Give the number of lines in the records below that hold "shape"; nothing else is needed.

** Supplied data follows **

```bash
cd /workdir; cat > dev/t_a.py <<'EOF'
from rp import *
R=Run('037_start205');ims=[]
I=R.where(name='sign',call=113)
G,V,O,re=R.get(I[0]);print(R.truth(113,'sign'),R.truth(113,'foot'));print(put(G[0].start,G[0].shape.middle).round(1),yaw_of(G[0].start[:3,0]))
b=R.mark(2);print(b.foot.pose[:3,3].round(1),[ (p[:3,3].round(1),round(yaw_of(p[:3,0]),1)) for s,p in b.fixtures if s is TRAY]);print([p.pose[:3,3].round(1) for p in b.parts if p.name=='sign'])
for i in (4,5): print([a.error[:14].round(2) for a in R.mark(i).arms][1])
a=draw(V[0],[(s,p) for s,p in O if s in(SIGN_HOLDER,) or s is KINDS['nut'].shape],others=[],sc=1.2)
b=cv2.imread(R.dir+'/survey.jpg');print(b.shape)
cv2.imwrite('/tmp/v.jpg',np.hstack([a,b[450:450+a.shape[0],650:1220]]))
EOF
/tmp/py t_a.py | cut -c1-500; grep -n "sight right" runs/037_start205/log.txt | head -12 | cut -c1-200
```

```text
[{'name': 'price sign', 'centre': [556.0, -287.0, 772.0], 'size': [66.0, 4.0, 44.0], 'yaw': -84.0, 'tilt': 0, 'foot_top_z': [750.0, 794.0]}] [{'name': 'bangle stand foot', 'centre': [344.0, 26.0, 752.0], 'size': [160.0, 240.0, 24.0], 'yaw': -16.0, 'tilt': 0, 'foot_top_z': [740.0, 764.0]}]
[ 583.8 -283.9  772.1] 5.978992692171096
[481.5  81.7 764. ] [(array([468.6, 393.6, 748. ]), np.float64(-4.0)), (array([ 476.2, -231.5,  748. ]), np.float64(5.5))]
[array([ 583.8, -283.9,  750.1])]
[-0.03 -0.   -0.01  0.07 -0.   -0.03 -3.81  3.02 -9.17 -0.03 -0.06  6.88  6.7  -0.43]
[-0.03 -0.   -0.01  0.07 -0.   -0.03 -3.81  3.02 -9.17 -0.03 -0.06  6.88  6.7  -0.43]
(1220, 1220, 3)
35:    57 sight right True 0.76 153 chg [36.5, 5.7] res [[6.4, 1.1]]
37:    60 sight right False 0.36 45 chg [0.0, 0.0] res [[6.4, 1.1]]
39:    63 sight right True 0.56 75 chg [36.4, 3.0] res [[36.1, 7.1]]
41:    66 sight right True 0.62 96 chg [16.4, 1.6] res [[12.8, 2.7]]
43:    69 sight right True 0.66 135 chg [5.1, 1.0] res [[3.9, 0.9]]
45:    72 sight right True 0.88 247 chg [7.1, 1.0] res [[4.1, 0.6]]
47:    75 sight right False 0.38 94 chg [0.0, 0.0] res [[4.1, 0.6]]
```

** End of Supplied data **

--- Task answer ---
4